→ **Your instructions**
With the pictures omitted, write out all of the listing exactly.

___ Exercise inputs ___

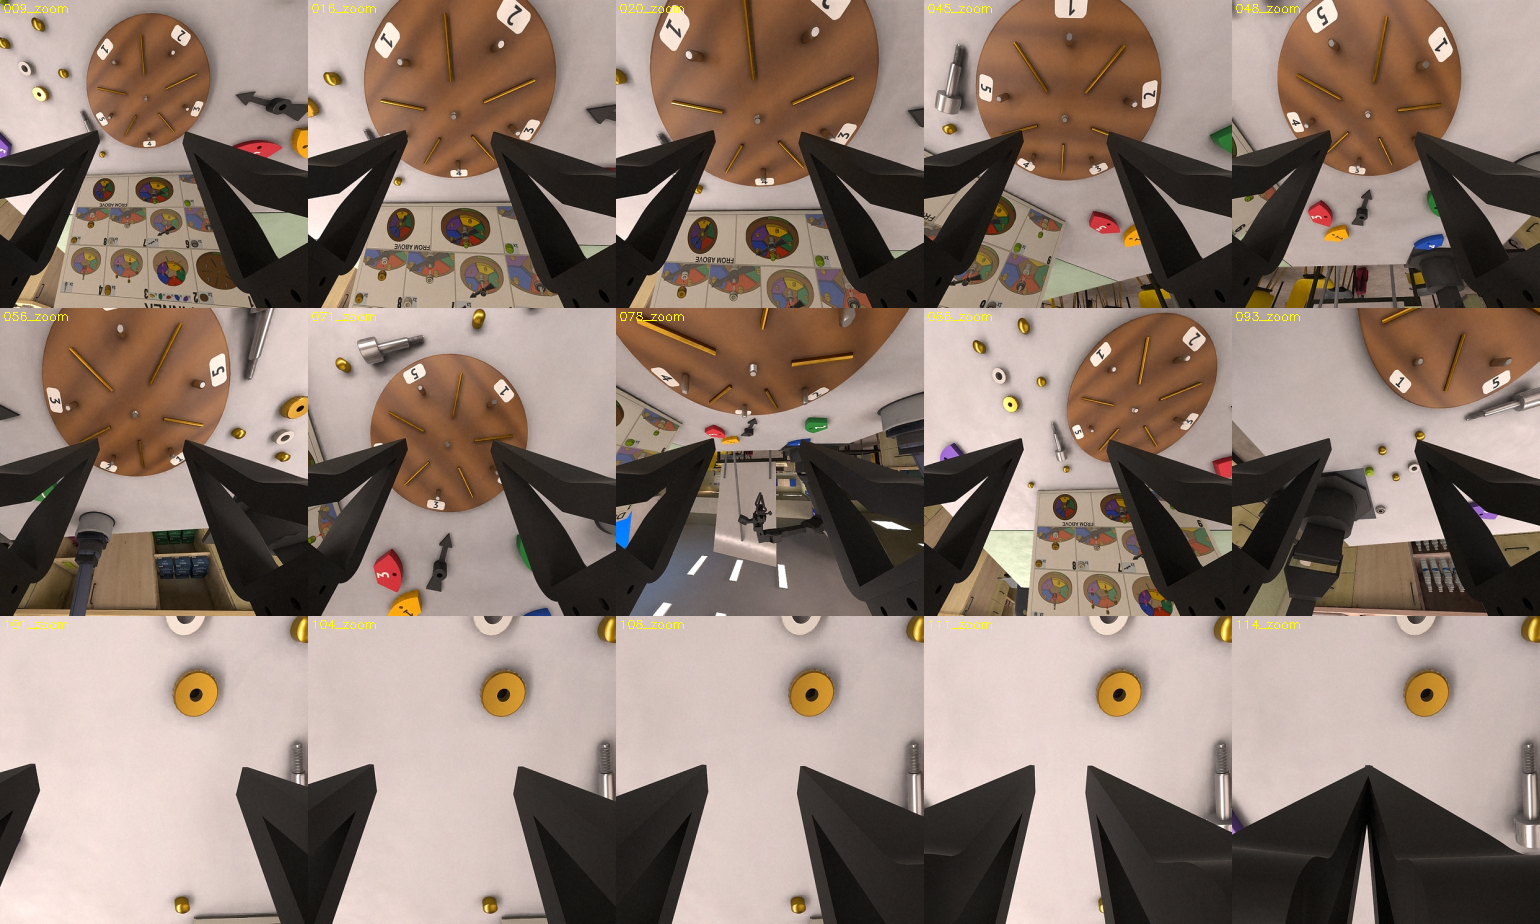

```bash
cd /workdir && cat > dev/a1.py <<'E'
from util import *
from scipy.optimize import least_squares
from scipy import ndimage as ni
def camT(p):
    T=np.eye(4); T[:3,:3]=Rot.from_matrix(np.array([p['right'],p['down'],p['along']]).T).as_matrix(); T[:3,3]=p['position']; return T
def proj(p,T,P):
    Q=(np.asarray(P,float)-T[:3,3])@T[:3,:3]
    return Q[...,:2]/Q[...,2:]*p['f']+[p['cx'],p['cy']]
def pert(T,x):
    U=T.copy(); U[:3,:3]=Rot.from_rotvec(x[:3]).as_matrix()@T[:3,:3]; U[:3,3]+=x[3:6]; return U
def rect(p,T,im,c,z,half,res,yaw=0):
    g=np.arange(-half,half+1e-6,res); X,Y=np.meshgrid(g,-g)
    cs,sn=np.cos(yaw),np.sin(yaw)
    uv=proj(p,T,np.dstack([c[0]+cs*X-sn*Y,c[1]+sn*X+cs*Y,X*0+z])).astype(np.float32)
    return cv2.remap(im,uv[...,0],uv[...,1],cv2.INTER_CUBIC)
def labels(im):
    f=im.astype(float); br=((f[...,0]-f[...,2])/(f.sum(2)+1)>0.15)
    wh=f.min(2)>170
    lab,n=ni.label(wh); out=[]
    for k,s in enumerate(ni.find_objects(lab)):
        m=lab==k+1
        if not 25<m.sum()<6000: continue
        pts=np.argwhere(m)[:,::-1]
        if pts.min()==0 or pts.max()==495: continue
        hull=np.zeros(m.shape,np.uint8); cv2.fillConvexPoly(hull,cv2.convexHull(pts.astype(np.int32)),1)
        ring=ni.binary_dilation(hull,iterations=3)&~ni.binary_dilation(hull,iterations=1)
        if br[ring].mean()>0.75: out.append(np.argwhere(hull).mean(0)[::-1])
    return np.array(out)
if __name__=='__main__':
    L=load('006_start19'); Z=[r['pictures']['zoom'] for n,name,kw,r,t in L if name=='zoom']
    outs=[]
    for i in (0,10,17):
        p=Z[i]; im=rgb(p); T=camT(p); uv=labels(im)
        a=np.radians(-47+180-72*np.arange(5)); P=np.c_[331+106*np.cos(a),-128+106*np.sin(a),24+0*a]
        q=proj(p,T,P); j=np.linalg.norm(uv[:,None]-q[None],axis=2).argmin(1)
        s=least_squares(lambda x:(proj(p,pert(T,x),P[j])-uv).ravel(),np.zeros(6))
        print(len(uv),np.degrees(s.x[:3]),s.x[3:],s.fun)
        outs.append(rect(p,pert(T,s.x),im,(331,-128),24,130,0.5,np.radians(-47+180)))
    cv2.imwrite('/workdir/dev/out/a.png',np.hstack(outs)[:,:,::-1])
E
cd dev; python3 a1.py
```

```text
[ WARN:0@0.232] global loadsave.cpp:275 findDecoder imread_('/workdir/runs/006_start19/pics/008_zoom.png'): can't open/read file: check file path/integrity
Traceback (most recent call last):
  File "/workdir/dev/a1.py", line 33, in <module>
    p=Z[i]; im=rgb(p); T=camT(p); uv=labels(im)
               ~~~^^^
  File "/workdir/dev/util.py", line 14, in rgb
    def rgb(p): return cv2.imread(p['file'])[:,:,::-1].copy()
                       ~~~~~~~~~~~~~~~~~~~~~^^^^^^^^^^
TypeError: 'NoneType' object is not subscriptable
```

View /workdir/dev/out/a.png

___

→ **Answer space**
```bash
cd /workdir && cat > dev/a1.py <<'E'
from util import *
from scipy.optimize import least_squares
from scipy import ndimage as ni
def camT(p):
    T=np.eye(4); T[:3,:3]=Rot.from_matrix(np.array([p['right'],p['down'],p['along']]).T).as_matrix(); T[:3,3]=p['position']; return T
def proj(p,T,P):
    Q=(np.asarray(P,float)-T[:3,3])@T[:3,:3]
    return Q[...,:2]/Q[...,2:]*p['f']+[p['cx'],p['cy']]
def pert(T,x):
    U=T.copy(); U[:3,:3]=Rot.from_rotvec(x[:3]).as_matrix()@T[:3,:3]; U[:3,3]+=x[3:6]; return U
def rect(p,T,im,c,z,half,res,yaw=0):
    g=np.arange(-half,half+1e-6,res); X,Y=np.meshgrid(g,-g)
    cs,sn=np.cos(yaw),np.sin(yaw)
    uv=proj(p,T,np.dstack([c[0]+cs*X-sn*Y,c[1]+sn*X+cs*Y,X*0+z])).astype(np.float32)
    return cv2.remap(im,uv[...,0],uv[...,1],cv2.INTER_CUBIC)
def labels(im):
    f=im.astype(float); br=((f[...,0]-f[...,2])/(f.sum(2)+1)>0.15)
    wh=f.min(2)>170
    lab,n=ni.label(wh); out=[]
    for k,s in enumerate(ni.find_objects(lab)):
        m=lab==k+1
        if not 25<m.sum()<6000: continue
        pts=np.argwhere(m)[:,::-1]
        if pts.min()==0 or pts.max()==495: continue
        hull=np.zeros(m.shape,np.uint8); cv2.fillConvexPoly(hull,cv2.convexHull(pts.astype(np.int32)),1)
        ring=ni.binary_dilation(hull,iterations=3)&~ni.binary_dilation(hull,iterations=1)
        if br[ring].mean()>0.75: out.append(np.argwhere(hull).mean(0)[::-1])
    return np.array(out)
if __name__=='__main__':
    L=load('006_start19'); Z=[r['pictures']['zoom'] for n,name,kw,r,t in L if name=='zoom']
    outs=[]
    for i in (0,10,17):
        p=Z[i]; im=rgb(p); T=camT(p); uv=labels(im)
        a=np.radians(-47+180-72*np.arange(5)); P=np.c_[331+106*np.cos(a),-128+106*np.sin(a),24+0*a]
        q=proj(p,T,P); j=np.linalg.norm(uv[:,None]-q[None],axis=2).argmin(1)
        s=least_squares(lambda x:(proj(p,pert(T,x),P[j])-uv).ravel(),np.zeros(6))
        print(len(uv),np.degrees(s.x[:3]),s.x[3:],s.fun)
        outs.append(rect(p,pert(T,s.x),im,(331,-128),24,130,0.5,np.radians(-47+180)))
    cv2.imwrite('/workdir/dev/out/a.png',np.hstack(outs)[:,:,::-1])
E
cd dev; python3 a1.py
```

```text
[ WARN:0@0.232] global loadsave.cpp:275 findDecoder imread_('/workdir/runs/006_start19/pics/008_zoom.png'): can't open/read file: check file path/integrity
Traceback (most recent call last):
  File "/workdir/dev/a1.py", line 33, in <module>
    p=Z[i]; im=rgb(p); T=camT(p); uv=labels(im)
               ~~~^^^
  File "/workdir/dev/util.py", line 14, in rgb
    def rgb(p): return cv2.imread(p['file'])[:,:,::-1].copy()
                       ~~~~~~~~~~~~~~~~~~~~~^^^^^^^^^^
TypeError: 'NoneType' object is not subscriptable
```

View /workdir/dev/out/a.png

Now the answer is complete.